Safren and colleagues found that the relationship between social interactional anxiety and performance anxiety in their studies, showed high face validity but lacked construct validity. This study and others suggest the need for more research based on empirical approaches.

== LSAS self-report questionnaire==
The LSAS has been used as a self-report measure (LSAS-SR). Studies by Baker and colleagues have shown a high reliability and validity to the self-report questionnaire, consistent with the clinician-administered version of the LSAS, with the only exception being the fear subscale of performance situations. All subscales measures show high test-retest reliability. However, some differences did exist between clinician and the self-report measures. For a full discussion see Baker and Cox. Research has also established the structural validity and other metric qualities (i.e., internal reliability, test-retest) of the French adaptation of the LSAS-SR.
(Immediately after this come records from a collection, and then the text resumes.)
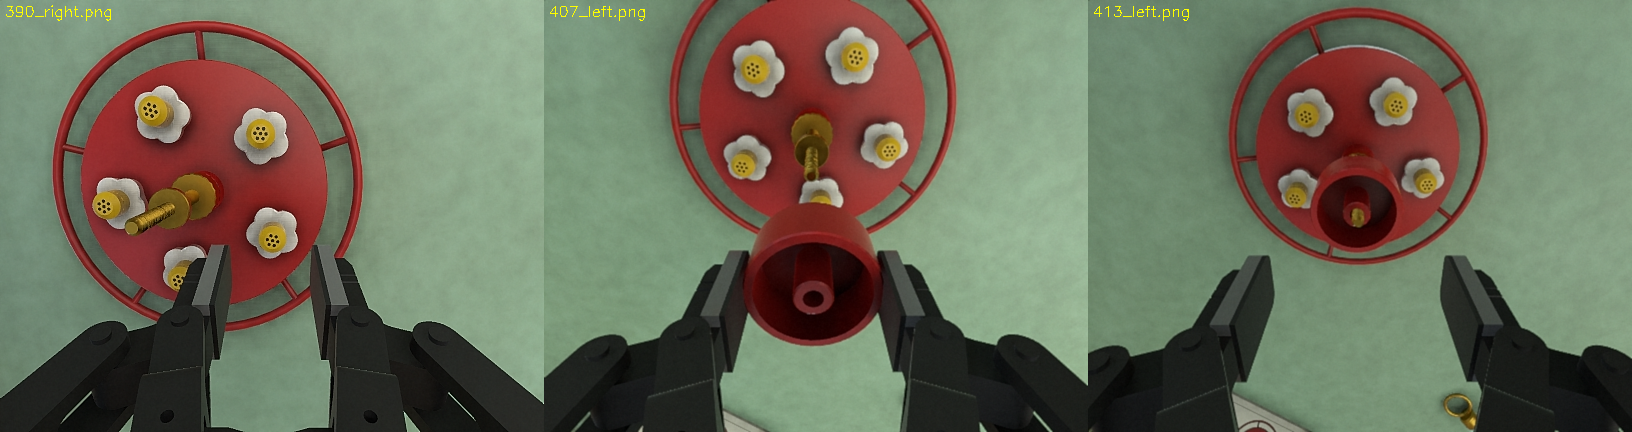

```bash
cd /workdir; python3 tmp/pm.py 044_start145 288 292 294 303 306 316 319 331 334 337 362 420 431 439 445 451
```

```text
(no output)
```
== LSAS for children and adolescents (LSAS-CA)==
Similarly to the regular LSAS, the LSAS-CA also has a clinician administered version of the rest and a self-report version (LSAS-CA-SR).
In the clinician administered version, subjects with social anxiety disorder had significantly higher LSAS-CA scores than subjects with other anxiety disorders and healthy controls. The study also showed high internal consistency and high test-retest reliability.
The self-report version of the Scale has been extensively tested on the Spanish population, with results high in validity and reliability. They also found significant differences in the scores for some sub-scales (total fear) between males and females. Recent studies have also established the structural validity of the French version of the test, including reliable internal consistency and other psychometric properties.